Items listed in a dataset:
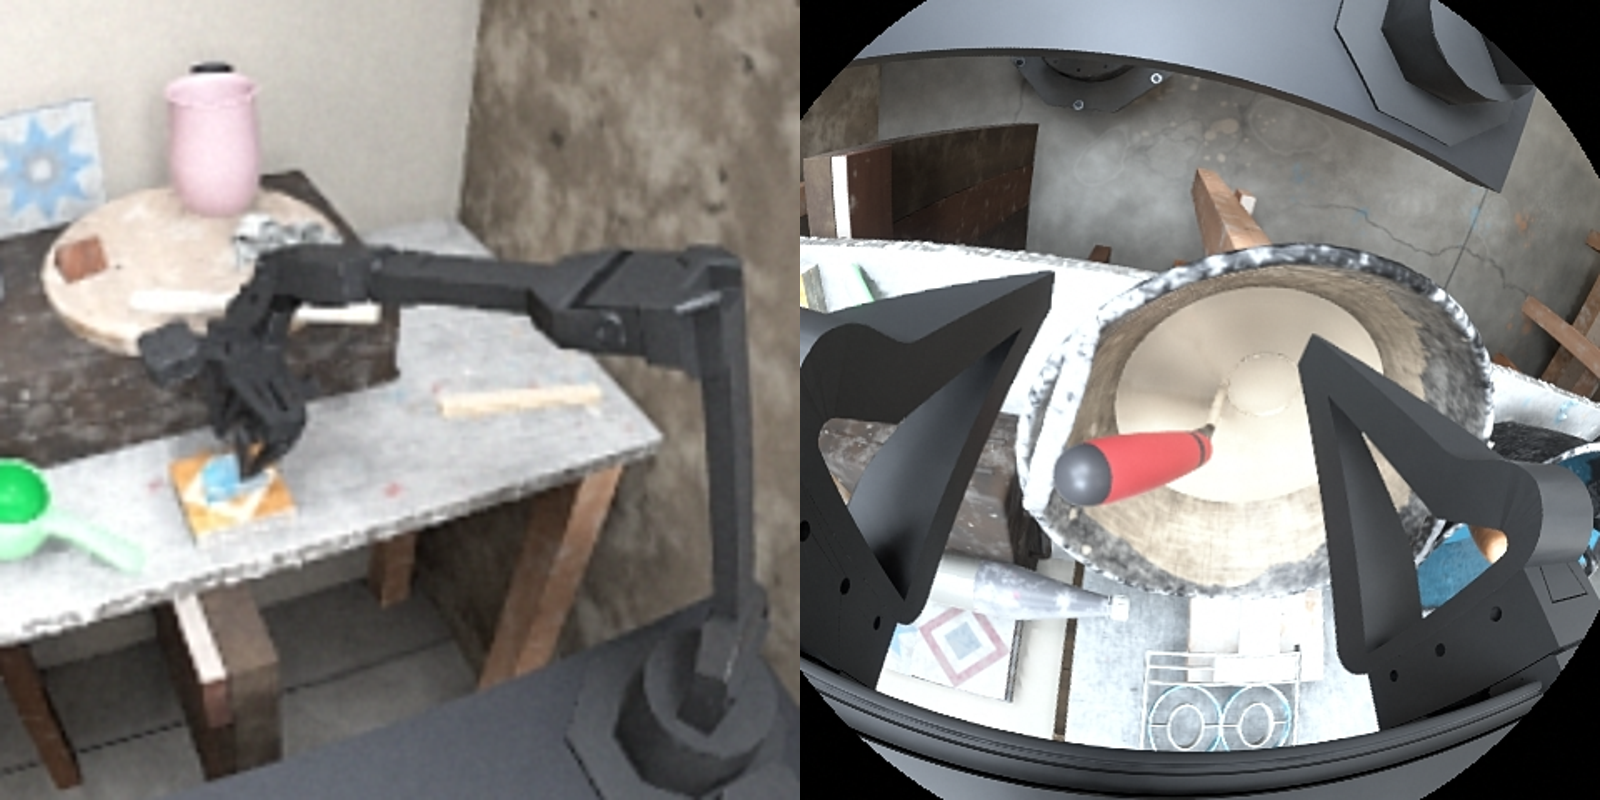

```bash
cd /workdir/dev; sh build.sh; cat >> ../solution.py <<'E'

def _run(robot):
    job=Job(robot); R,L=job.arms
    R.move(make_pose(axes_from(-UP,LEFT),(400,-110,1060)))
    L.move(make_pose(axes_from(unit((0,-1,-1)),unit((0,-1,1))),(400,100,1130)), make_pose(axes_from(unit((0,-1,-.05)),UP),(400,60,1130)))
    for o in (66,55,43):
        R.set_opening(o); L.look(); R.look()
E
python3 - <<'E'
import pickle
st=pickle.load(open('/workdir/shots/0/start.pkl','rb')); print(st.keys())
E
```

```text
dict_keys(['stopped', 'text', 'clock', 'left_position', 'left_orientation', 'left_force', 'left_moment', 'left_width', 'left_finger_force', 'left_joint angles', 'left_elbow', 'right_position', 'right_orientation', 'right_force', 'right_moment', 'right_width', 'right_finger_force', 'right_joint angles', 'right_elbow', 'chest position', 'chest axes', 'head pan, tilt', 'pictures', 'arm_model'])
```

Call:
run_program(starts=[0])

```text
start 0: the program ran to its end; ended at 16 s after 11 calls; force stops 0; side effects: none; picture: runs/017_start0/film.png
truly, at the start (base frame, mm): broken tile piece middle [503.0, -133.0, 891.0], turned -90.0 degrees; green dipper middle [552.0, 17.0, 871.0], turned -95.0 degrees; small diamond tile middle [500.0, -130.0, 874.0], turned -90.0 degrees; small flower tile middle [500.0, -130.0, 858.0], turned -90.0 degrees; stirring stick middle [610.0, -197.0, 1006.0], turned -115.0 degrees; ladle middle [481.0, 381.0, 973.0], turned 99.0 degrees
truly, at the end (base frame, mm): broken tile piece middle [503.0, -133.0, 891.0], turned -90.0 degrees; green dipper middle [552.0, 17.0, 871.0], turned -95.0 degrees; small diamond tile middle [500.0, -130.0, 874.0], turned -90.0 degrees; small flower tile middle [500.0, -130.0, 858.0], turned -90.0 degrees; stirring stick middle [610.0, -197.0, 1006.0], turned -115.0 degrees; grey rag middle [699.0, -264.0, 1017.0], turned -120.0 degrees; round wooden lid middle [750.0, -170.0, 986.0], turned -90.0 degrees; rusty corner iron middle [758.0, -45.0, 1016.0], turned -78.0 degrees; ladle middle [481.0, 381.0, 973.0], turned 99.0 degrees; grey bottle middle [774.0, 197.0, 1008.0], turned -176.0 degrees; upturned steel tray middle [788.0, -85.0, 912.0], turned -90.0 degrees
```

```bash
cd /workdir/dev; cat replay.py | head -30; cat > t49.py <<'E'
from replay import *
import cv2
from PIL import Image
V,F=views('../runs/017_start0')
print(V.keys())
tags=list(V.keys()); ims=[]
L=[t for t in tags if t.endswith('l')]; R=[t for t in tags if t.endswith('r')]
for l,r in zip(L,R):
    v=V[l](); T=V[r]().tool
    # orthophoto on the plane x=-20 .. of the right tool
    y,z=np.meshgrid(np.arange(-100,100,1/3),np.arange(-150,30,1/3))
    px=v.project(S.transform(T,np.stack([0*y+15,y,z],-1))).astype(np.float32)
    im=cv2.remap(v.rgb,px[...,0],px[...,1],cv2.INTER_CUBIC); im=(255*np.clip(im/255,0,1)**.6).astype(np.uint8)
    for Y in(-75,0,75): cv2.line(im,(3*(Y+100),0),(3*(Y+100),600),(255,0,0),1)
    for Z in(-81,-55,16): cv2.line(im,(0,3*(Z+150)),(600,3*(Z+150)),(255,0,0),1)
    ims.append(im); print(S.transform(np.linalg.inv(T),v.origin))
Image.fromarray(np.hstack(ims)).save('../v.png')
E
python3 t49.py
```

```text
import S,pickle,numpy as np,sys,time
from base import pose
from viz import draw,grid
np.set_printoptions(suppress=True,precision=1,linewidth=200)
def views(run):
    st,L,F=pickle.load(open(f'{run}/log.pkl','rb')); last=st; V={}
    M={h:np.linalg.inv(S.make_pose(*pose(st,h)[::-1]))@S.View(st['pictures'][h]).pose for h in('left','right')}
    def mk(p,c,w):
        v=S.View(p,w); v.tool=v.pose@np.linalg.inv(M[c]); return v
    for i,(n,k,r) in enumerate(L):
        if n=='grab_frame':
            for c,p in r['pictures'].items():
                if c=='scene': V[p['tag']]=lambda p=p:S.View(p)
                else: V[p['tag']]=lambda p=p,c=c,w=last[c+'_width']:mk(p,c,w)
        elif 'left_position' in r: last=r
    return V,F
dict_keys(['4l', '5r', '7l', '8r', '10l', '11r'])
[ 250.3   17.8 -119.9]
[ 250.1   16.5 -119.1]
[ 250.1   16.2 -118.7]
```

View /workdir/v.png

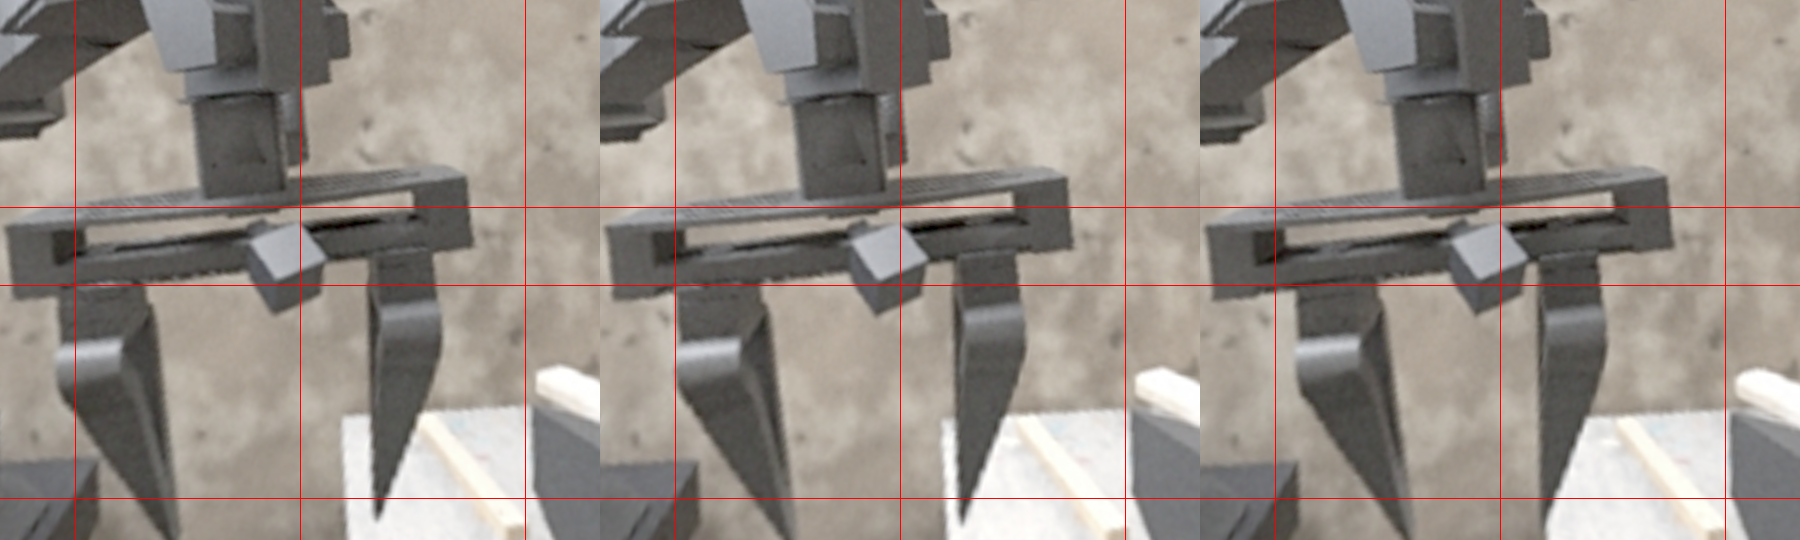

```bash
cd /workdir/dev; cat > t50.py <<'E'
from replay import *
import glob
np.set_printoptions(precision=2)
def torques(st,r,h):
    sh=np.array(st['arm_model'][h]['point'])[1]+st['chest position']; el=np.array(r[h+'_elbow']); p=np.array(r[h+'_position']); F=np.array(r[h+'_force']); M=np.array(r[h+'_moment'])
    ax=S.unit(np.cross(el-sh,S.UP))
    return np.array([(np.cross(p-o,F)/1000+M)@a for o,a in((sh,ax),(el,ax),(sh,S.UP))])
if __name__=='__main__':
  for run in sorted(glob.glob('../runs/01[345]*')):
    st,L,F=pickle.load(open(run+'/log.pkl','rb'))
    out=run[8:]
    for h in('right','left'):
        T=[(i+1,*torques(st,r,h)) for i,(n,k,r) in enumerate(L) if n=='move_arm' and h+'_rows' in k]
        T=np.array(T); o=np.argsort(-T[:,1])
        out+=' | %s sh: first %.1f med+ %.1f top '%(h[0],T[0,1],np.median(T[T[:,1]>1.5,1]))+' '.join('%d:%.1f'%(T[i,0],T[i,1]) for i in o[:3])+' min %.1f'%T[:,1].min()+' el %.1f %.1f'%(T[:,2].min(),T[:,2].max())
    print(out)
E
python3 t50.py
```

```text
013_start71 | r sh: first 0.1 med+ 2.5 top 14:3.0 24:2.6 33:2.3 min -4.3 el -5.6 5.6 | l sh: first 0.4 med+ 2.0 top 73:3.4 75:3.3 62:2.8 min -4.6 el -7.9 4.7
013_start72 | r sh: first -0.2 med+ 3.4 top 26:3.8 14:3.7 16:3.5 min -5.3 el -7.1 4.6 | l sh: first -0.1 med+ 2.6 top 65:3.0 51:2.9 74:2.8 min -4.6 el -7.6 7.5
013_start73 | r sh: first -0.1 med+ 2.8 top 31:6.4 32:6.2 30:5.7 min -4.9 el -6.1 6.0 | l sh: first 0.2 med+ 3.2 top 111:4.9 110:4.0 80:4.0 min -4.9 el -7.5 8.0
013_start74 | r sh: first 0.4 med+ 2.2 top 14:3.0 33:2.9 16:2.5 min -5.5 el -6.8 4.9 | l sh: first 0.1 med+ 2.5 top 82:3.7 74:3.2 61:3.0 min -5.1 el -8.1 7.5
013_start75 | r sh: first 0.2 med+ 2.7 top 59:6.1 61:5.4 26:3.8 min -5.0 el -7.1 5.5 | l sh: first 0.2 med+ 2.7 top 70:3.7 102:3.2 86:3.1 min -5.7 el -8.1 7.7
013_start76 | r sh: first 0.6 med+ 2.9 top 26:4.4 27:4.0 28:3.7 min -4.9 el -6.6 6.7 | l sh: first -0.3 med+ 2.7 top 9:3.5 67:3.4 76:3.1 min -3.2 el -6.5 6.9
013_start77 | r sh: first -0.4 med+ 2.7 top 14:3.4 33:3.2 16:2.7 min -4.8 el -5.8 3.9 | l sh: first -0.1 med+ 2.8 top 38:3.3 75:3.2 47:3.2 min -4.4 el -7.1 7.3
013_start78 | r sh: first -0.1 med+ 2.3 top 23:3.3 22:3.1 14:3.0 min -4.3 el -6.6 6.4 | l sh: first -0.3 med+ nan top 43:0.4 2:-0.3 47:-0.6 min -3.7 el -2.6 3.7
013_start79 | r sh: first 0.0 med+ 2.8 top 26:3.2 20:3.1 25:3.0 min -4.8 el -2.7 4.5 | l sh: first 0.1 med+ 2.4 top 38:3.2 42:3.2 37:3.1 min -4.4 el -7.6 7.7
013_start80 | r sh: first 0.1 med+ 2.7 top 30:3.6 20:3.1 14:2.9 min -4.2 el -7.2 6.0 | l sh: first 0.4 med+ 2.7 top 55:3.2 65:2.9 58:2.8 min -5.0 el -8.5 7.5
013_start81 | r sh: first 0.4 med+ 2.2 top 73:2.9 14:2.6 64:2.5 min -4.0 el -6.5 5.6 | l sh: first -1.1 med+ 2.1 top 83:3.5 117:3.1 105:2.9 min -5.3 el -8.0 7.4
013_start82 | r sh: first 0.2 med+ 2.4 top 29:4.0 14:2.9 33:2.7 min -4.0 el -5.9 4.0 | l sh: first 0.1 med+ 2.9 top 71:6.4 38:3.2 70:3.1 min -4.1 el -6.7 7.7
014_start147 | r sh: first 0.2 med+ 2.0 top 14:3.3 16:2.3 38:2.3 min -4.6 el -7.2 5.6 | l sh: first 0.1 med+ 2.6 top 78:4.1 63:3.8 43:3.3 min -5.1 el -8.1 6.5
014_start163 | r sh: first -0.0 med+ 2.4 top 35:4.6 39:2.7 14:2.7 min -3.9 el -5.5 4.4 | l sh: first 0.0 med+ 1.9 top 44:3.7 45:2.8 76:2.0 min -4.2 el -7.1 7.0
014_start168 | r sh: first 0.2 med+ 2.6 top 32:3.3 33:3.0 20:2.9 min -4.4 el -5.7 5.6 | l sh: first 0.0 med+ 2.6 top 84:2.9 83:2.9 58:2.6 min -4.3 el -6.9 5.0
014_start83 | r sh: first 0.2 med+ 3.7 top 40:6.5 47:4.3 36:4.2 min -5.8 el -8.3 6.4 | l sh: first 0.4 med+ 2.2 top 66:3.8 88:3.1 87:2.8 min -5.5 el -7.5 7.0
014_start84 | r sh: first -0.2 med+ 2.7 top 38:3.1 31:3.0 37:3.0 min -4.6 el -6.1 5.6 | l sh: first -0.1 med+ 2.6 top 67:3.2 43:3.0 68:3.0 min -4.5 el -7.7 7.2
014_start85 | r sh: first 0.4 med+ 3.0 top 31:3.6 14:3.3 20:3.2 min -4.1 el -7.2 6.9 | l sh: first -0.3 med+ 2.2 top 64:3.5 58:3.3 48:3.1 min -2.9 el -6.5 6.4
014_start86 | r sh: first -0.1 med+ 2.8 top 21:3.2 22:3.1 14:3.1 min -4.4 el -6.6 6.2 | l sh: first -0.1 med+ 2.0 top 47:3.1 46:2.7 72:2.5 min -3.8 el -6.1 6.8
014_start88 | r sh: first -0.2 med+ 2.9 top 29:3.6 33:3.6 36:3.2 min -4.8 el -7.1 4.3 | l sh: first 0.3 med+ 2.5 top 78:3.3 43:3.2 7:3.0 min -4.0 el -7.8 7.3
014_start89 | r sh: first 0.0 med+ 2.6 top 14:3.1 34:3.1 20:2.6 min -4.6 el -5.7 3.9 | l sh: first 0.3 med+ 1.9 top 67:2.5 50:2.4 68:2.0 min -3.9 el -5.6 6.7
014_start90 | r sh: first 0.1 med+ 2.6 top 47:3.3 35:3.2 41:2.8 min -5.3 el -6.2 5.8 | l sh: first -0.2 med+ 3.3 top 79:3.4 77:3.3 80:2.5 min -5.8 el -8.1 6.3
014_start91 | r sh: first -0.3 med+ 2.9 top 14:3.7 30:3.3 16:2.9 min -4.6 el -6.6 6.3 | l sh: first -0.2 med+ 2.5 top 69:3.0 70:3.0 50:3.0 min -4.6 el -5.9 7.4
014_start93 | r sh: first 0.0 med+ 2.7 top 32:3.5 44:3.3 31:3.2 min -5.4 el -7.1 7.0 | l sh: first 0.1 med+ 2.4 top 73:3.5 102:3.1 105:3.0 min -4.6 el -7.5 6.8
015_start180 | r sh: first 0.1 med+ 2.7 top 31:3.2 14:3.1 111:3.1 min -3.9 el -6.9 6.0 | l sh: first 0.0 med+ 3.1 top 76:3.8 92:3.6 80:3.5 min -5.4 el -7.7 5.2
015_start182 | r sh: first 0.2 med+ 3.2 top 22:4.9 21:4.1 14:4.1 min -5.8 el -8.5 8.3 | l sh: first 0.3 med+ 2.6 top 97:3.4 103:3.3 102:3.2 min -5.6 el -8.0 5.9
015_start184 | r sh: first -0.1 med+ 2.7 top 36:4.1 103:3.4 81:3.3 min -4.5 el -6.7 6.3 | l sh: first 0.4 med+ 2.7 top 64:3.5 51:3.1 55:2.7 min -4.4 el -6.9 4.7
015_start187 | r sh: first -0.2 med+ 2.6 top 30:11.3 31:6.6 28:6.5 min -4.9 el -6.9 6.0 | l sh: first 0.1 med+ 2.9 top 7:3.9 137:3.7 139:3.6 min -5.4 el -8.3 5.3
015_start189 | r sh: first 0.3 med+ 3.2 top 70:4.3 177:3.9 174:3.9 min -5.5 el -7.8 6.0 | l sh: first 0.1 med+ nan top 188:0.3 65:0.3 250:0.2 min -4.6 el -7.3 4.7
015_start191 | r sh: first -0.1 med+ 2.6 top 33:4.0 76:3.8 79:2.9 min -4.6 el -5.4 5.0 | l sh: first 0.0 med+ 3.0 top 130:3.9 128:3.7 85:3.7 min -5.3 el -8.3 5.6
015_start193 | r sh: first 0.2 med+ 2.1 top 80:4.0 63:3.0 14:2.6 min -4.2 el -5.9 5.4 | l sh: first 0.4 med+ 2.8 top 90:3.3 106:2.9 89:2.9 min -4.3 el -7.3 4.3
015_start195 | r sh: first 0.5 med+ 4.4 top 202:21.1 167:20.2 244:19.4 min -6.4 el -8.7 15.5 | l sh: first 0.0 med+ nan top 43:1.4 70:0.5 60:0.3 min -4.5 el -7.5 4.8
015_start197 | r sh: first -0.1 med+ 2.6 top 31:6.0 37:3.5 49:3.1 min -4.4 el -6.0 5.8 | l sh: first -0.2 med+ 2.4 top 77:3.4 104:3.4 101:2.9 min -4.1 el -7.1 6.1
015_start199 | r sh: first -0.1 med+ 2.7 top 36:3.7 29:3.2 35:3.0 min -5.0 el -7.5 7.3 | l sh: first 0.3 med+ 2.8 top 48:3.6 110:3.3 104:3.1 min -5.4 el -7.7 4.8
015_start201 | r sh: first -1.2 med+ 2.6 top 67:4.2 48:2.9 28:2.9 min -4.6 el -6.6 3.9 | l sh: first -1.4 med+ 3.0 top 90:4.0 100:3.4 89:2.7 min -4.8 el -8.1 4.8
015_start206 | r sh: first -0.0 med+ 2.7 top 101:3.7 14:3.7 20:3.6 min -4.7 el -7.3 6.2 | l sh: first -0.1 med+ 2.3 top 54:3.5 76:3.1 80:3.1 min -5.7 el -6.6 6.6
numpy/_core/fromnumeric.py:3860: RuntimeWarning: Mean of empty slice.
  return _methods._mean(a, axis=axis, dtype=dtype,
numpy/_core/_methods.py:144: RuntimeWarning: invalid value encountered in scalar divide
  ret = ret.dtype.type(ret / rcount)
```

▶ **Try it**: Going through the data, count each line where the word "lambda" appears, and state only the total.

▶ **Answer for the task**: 2